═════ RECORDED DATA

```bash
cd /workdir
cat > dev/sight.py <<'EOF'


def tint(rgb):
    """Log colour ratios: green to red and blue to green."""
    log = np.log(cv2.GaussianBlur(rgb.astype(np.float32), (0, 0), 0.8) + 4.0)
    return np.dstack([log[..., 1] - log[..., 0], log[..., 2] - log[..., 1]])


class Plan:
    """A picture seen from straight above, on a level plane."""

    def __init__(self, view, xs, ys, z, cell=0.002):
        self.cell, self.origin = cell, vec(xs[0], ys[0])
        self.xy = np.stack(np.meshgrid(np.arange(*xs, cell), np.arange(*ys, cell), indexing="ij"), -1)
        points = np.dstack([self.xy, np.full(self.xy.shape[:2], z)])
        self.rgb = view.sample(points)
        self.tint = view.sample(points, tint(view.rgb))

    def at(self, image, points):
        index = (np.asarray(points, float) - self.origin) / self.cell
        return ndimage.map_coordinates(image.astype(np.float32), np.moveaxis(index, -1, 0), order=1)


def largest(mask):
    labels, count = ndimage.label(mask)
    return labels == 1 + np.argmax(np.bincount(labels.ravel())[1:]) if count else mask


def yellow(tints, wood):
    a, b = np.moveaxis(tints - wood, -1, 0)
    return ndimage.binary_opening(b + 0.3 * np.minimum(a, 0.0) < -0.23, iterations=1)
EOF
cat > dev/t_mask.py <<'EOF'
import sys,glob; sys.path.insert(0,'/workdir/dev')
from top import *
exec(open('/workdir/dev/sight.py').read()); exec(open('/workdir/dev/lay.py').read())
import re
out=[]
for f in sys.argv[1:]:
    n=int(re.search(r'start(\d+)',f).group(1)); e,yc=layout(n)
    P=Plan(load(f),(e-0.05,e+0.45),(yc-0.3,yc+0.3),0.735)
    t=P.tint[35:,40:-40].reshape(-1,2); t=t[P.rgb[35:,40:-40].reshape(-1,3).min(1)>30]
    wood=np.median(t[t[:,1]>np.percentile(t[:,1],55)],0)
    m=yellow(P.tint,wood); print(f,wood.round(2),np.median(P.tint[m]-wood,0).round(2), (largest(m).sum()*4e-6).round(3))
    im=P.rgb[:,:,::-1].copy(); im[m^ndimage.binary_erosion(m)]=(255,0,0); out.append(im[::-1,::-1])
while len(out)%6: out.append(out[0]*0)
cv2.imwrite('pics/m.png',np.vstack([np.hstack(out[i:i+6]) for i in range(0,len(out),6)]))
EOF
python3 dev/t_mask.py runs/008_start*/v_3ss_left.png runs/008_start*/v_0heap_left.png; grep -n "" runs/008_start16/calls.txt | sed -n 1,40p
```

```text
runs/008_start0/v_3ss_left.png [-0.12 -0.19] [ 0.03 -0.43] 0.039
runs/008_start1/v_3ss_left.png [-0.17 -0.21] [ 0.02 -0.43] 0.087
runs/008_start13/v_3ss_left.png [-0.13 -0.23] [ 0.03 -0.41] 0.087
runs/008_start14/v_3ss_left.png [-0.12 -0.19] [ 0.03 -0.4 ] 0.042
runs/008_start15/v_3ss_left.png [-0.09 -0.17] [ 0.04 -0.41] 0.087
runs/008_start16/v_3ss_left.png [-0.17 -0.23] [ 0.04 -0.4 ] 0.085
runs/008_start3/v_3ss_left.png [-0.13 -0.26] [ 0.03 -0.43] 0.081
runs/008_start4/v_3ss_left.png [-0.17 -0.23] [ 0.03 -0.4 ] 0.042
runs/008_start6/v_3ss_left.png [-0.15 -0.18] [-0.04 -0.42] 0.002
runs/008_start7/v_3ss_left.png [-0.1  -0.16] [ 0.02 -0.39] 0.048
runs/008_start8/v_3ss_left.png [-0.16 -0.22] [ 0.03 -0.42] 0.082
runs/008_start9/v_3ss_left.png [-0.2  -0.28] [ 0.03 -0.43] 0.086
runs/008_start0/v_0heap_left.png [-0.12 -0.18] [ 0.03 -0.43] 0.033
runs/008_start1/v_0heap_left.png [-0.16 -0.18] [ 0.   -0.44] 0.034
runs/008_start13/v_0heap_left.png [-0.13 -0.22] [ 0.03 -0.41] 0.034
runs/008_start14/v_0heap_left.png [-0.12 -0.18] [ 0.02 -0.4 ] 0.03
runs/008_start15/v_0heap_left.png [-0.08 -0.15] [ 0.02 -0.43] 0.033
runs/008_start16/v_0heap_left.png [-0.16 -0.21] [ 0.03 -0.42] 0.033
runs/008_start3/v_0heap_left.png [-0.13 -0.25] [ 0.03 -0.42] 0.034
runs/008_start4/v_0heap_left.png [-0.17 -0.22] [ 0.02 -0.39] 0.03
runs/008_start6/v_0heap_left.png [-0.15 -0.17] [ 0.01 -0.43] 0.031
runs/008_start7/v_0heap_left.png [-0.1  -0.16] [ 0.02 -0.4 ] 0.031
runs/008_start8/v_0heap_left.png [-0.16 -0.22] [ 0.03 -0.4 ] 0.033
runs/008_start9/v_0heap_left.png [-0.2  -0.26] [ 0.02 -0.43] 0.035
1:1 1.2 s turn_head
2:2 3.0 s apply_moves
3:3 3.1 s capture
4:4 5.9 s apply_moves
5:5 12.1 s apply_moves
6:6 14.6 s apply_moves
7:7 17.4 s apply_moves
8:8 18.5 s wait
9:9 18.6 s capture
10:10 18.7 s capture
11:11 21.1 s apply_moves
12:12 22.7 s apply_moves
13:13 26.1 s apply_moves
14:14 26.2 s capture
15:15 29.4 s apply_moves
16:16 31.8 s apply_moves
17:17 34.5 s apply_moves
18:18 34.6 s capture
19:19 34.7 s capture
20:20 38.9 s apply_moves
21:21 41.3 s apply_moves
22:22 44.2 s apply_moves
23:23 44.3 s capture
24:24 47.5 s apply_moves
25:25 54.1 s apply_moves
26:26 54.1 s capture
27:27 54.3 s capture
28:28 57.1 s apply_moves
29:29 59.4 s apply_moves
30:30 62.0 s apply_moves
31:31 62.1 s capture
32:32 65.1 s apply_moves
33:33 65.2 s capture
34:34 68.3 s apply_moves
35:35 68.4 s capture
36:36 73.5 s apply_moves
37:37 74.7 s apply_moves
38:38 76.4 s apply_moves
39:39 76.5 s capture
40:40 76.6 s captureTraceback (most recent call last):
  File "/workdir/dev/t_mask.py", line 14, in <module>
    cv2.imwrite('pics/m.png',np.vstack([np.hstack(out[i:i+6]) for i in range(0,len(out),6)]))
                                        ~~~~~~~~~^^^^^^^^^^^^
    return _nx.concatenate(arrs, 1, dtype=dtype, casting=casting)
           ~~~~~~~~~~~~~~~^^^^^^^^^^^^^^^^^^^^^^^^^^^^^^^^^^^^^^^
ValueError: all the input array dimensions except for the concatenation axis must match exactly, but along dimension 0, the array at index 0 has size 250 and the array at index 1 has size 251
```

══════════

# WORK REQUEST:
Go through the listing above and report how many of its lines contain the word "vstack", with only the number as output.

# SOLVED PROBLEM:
2